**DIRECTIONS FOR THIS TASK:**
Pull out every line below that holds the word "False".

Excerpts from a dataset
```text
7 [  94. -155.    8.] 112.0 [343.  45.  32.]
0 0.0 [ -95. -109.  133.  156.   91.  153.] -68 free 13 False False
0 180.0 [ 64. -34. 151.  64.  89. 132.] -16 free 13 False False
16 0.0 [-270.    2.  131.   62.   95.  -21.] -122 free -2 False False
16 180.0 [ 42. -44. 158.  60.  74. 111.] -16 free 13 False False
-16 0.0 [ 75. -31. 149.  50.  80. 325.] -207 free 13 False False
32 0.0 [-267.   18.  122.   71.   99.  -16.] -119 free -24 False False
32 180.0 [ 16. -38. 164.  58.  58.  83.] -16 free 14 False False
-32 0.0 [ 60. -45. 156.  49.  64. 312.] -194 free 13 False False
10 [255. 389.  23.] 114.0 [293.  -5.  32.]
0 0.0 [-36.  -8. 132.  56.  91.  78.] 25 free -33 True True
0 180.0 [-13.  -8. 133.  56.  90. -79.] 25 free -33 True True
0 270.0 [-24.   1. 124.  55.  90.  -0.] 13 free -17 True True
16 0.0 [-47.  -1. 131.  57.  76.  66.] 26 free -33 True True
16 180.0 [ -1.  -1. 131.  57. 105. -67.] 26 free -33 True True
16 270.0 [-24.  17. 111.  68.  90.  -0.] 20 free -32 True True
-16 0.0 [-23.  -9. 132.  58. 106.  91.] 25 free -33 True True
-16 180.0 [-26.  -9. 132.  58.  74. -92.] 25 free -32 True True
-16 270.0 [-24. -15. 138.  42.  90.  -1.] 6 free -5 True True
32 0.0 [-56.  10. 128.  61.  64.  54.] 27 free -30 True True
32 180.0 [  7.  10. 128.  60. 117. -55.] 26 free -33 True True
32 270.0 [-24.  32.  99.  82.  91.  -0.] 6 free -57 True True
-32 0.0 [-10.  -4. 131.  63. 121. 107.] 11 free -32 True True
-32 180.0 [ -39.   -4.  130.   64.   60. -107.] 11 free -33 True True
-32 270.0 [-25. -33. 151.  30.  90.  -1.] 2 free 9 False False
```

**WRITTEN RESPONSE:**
0 0.0 [ -95. -109.  133.  156.   91.  153.] -68 free 13 False False
0 180.0 [ 64. -34. 151.  64.  89. 132.] -16 free 13 False False
16 0.0 [-270.    2.  131.   62.   95.  -21.] -122 free -2 False False
16 180.0 [ 42. -44. 158.  60.  74. 111.] -16 free 13 False False
-16 0.0 [ 75. -31. 149.  50.  80. 325.] -207 free 13 False False
32 0.0 [-267.   18.  122.   71.   99.  -16.] -119 free -24 False False
32 180.0 [ 16. -38. 164.  58.  58.  83.] -16 free 14 False False
-32 0.0 [ 60. -45. 156.  49.  64. 312.] -194 free 13 False False
-32 270.0 [-25. -33. 151.  30.  90.  -1.] 2 free 9 False False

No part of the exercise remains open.